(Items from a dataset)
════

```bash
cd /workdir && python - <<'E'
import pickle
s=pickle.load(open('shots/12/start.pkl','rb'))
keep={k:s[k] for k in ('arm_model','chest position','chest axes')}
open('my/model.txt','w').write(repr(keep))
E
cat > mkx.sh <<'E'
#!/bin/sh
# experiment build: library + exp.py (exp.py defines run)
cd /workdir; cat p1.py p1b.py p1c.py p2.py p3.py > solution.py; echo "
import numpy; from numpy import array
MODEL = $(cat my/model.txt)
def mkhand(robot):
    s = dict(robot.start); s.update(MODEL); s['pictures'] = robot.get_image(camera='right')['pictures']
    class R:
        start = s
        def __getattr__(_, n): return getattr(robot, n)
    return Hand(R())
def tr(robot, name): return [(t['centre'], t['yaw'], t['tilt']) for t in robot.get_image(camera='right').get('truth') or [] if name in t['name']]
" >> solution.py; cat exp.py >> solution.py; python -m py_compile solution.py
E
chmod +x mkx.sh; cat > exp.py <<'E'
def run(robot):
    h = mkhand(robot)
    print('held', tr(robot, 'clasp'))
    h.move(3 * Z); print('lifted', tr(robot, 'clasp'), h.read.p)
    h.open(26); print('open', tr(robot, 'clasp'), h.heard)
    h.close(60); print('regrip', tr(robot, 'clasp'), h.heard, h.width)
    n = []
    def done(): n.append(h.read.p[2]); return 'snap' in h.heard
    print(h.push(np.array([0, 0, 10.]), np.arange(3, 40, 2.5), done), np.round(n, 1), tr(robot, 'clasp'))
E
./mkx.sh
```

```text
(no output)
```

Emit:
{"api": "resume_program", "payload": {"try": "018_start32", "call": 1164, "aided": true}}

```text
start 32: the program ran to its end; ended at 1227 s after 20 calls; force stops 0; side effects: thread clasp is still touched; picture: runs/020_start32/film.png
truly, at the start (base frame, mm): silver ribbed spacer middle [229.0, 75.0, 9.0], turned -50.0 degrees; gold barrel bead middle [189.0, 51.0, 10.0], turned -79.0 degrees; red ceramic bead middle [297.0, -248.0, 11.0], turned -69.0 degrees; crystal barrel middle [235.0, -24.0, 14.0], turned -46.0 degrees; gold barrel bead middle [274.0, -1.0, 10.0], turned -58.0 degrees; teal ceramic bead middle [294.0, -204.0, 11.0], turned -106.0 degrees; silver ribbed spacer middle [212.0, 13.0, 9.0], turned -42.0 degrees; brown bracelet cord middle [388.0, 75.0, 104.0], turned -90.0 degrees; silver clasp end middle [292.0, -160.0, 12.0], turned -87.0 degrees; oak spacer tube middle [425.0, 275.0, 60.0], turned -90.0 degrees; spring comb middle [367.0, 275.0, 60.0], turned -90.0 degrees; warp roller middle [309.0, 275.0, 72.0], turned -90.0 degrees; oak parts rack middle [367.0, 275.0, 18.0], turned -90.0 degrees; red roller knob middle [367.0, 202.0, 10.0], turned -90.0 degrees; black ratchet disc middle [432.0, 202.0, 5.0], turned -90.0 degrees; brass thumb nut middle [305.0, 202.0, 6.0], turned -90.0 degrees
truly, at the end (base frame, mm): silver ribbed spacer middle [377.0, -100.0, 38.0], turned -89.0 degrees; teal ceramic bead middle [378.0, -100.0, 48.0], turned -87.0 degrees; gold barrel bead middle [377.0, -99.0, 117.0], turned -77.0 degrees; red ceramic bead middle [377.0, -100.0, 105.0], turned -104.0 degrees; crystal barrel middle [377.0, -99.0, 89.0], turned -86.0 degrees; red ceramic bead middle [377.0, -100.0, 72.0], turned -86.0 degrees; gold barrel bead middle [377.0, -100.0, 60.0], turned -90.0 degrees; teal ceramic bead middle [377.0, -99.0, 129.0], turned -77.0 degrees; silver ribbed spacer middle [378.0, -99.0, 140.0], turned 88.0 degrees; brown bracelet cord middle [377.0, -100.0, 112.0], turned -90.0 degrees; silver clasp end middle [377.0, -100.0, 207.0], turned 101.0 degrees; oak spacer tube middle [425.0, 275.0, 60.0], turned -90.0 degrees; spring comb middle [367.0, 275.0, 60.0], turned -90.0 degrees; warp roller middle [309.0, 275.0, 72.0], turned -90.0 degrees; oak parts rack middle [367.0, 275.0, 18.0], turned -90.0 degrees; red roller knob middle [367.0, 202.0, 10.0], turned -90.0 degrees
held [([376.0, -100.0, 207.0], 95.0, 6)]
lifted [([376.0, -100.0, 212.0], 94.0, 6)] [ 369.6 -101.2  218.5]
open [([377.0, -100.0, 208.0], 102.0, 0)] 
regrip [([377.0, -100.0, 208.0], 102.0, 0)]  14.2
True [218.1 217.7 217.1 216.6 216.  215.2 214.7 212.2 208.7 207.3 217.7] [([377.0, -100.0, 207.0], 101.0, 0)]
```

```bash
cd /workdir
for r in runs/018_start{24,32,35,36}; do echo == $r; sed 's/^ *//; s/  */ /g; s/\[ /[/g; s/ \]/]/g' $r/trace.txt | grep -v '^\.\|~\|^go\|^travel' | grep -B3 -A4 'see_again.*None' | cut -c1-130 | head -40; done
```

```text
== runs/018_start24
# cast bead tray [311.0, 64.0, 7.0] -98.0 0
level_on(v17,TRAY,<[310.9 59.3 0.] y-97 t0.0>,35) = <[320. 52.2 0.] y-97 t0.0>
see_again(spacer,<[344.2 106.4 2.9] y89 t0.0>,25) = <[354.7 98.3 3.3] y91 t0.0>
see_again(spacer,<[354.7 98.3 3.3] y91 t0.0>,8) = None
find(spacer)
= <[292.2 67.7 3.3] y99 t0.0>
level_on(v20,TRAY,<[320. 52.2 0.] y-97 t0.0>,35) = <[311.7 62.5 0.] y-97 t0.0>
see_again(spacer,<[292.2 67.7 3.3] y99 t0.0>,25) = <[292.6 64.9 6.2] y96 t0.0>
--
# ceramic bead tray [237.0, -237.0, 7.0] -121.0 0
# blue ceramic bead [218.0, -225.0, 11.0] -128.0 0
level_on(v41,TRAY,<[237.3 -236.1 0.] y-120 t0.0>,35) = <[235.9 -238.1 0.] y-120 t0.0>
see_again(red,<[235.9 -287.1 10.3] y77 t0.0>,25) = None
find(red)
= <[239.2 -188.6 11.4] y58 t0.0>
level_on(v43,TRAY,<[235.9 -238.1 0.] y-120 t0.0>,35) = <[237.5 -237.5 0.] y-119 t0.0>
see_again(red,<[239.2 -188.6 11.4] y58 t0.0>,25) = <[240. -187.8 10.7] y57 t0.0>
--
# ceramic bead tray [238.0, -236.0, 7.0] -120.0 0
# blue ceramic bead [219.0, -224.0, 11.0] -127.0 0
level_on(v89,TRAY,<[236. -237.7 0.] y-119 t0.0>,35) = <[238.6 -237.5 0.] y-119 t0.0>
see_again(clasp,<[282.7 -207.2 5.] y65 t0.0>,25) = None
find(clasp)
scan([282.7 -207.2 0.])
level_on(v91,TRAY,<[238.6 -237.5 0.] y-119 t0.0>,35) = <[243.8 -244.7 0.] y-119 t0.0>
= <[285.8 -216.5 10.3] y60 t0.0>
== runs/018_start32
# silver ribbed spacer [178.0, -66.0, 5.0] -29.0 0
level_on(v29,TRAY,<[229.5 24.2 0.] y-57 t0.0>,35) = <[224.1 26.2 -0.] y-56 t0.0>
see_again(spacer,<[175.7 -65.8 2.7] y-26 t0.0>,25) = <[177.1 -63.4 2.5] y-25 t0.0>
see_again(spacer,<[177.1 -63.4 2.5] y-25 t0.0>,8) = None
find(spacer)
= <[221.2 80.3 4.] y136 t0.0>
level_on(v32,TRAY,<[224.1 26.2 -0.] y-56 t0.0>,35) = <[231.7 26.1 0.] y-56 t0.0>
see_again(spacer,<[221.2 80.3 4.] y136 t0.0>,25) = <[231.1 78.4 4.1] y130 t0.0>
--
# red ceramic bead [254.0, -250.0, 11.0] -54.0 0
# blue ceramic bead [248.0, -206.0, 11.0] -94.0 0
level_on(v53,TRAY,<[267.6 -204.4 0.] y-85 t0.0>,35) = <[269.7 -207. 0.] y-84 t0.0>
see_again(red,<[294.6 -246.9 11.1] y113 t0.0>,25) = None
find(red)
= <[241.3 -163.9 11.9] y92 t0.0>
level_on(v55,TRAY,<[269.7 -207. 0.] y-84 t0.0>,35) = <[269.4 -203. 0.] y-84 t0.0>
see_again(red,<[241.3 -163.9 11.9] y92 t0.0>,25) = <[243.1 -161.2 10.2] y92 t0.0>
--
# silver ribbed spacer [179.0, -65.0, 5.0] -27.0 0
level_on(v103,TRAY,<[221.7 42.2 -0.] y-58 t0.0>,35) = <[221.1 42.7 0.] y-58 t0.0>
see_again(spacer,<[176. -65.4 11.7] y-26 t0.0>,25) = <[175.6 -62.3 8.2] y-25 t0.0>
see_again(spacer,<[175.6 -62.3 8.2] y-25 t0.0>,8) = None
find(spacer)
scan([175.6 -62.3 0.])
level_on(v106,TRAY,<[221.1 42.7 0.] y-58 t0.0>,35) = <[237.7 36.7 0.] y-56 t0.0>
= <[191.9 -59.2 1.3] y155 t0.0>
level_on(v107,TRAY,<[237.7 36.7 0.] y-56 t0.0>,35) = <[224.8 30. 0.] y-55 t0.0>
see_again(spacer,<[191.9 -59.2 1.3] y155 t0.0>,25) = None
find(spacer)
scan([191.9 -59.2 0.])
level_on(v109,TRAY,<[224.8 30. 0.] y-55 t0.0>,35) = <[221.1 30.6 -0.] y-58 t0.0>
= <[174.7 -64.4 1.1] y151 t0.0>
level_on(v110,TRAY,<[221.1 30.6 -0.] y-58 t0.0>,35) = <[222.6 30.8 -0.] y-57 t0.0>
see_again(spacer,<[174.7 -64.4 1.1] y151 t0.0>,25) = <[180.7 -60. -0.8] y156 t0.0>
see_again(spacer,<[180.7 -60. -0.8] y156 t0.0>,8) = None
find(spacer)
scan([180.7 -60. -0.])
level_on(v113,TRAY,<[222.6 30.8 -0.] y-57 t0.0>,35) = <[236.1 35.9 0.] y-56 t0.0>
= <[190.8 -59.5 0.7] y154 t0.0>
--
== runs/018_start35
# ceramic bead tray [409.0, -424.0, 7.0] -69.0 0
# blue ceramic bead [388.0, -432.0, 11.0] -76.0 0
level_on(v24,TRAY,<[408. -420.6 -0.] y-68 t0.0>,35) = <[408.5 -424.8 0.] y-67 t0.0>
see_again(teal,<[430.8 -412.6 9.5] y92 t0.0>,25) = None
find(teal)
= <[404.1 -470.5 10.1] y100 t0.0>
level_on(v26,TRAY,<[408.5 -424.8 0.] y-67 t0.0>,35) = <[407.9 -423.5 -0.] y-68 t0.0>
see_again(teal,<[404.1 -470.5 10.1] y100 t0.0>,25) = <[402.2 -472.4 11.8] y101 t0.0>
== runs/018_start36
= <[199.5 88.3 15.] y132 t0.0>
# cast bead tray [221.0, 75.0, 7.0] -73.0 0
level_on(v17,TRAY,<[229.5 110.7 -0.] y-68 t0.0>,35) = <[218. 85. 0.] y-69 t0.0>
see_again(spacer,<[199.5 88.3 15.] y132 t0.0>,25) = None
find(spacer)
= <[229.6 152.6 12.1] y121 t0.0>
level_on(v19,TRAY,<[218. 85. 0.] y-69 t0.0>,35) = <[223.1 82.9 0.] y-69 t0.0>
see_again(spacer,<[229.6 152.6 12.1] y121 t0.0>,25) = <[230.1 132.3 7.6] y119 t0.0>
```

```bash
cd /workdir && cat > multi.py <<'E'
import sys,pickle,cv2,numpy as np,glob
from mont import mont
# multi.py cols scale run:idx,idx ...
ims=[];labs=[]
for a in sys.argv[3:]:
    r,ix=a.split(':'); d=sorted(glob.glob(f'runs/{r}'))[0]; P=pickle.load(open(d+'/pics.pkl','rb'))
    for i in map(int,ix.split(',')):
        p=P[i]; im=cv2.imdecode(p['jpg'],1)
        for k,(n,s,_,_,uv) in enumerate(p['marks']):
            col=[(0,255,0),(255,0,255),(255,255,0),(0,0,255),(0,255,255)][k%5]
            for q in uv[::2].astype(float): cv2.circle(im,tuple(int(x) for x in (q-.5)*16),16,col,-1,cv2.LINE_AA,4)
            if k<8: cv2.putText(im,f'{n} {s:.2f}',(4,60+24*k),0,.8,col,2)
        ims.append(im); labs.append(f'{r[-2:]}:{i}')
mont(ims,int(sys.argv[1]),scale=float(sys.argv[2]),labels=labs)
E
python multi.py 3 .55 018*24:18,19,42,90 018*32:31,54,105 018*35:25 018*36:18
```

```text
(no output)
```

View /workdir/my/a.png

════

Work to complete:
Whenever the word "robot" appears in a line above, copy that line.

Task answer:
def mkhand(robot):
    s = dict(robot.start); s.update(MODEL); s['pictures'] = robot.get_image(camera='right')['pictures']
        def __getattr__(_, n): return getattr(robot, n)
def tr(robot, name): return [(t['centre'], t['yaw'], t['tilt']) for t in robot.get_image(camera='right').get('truth') or [] if name in t['name']]
def run(robot):
    h = mkhand(robot)
    print('held', tr(robot, 'clasp'))
    h.move(3 * Z); print('lifted', tr(robot, 'clasp'), h.read.p)
    h.open(26); print('open', tr(robot, 'clasp'), h.heard)
    h.close(60); print('regrip', tr(robot, 'clasp'), h.heard, h.width)
    print(h.push(np.array([0, 0, 10.]), np.arange(3, 40, 2.5), done), np.round(n, 1), tr(robot, 'clasp'))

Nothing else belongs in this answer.